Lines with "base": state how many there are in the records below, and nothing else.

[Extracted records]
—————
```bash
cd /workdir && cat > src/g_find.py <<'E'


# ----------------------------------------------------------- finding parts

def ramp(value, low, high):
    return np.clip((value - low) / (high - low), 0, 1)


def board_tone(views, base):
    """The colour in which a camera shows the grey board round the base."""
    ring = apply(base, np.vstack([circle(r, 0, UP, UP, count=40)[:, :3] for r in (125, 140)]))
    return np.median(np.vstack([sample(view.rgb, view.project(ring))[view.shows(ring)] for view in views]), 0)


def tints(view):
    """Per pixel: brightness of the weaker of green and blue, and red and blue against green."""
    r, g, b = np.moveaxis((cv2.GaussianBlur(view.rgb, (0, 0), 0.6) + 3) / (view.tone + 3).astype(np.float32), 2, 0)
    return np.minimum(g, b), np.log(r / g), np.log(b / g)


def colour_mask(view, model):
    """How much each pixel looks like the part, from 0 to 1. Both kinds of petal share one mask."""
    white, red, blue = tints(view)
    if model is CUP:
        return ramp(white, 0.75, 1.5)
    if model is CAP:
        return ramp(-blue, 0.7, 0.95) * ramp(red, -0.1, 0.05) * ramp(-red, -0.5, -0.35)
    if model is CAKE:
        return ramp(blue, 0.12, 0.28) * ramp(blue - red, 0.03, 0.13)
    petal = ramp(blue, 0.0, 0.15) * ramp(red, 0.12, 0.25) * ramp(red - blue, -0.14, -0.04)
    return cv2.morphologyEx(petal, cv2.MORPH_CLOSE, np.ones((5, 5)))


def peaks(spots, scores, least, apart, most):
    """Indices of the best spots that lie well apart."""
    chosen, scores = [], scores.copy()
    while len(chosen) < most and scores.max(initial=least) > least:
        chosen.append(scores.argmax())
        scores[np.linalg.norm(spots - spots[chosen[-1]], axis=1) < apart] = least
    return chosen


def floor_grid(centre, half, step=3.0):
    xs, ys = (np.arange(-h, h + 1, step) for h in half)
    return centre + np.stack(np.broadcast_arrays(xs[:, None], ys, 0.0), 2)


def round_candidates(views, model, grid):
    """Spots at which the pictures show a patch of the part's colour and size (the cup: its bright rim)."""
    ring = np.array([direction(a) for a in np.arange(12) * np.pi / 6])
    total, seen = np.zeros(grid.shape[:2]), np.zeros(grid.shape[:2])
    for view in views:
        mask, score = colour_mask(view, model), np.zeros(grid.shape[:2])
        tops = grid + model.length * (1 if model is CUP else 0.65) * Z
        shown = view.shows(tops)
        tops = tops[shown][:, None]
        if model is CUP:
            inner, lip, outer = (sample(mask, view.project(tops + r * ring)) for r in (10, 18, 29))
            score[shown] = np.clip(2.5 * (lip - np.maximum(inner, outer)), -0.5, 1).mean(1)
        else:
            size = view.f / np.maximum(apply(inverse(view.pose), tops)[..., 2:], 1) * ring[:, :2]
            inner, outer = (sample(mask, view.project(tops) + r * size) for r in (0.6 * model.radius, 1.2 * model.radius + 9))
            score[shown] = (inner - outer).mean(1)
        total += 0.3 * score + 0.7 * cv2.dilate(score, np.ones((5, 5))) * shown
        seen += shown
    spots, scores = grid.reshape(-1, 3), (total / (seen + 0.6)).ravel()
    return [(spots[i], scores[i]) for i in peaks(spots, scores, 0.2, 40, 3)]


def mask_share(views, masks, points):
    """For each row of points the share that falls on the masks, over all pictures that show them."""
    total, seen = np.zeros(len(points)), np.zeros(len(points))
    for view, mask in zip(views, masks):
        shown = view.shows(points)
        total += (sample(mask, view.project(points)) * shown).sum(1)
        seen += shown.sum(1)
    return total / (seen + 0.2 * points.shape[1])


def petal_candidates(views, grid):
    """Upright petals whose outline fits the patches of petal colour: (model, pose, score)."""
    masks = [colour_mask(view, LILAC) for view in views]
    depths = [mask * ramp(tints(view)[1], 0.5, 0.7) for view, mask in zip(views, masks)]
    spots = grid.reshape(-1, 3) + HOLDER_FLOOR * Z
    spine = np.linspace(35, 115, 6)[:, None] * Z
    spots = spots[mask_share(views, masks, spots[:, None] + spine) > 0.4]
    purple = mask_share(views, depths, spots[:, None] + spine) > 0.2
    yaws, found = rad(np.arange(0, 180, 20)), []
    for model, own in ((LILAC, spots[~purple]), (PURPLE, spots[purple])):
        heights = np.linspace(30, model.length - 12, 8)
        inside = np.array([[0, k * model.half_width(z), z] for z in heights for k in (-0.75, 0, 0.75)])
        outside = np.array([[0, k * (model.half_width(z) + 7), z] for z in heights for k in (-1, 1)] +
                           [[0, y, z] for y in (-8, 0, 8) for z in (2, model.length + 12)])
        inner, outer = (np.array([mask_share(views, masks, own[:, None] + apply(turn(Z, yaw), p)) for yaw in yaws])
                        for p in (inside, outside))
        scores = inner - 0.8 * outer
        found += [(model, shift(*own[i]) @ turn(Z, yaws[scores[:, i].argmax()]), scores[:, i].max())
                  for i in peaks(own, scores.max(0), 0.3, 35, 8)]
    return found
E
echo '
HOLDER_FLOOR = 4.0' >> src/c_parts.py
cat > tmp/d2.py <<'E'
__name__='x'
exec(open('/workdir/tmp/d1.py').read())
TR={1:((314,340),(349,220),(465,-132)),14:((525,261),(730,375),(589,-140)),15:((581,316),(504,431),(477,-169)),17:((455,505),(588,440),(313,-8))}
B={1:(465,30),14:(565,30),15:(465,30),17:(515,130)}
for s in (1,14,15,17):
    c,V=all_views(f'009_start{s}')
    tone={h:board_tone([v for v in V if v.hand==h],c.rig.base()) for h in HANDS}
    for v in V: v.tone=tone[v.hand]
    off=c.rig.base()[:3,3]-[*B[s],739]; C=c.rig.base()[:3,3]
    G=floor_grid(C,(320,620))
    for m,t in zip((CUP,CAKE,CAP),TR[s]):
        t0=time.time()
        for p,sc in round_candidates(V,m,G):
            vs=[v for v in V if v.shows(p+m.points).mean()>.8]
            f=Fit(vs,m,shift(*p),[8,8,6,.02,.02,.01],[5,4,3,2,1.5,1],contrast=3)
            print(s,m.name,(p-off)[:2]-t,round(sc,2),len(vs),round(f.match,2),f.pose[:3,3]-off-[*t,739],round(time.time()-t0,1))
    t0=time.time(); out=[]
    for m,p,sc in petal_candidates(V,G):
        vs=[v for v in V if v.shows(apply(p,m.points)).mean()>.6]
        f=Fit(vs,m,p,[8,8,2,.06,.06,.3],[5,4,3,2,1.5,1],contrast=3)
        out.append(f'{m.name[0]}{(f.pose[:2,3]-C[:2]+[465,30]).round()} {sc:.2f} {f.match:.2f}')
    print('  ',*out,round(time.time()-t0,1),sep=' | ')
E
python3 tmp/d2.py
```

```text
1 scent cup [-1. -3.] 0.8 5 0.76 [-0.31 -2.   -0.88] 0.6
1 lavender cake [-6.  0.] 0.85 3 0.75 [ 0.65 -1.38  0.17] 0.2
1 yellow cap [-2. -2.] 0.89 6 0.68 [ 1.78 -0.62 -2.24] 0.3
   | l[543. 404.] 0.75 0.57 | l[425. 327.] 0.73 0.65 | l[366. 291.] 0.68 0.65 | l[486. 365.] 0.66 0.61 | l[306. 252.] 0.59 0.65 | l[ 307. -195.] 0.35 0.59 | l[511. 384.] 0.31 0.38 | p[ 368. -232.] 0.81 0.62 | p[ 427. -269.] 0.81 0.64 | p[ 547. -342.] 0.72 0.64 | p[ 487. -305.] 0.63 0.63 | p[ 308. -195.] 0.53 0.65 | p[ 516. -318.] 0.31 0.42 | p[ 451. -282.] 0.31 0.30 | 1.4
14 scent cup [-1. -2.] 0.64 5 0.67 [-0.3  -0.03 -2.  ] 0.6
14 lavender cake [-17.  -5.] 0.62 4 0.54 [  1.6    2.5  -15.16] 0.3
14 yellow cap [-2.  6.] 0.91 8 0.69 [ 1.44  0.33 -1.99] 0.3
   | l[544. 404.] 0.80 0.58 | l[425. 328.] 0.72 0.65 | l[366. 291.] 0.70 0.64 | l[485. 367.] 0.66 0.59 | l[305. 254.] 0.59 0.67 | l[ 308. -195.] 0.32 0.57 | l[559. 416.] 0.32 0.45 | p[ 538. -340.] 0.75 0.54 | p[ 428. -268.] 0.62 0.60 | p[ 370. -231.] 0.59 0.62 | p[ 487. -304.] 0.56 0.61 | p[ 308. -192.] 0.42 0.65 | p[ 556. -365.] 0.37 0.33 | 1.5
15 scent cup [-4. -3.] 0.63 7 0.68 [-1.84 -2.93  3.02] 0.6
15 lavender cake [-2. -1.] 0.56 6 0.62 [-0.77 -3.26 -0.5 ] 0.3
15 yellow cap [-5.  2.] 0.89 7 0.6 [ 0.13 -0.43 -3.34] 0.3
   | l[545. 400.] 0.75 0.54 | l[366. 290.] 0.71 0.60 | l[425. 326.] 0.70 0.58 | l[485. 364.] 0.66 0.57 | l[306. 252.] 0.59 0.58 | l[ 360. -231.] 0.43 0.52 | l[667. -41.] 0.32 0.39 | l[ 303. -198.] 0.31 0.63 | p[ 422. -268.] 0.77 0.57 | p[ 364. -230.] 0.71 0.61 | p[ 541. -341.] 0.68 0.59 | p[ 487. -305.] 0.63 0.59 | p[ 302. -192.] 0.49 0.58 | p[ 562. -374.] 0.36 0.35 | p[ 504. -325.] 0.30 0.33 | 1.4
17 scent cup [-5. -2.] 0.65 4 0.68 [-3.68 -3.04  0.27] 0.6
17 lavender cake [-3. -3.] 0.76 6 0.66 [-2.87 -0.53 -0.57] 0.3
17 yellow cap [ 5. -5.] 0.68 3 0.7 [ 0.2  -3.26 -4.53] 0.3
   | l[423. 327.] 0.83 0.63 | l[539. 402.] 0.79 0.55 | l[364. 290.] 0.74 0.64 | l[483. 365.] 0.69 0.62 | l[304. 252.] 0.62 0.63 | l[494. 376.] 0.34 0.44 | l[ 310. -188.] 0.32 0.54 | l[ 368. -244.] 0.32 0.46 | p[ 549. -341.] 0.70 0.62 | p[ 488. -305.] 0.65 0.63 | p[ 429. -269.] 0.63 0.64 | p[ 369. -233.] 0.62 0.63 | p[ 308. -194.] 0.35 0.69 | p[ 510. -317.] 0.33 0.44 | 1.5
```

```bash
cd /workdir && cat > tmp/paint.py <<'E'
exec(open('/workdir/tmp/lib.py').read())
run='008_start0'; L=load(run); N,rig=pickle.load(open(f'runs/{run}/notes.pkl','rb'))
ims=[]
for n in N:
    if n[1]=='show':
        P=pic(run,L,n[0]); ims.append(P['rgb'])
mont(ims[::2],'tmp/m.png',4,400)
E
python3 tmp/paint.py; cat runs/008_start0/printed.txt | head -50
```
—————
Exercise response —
5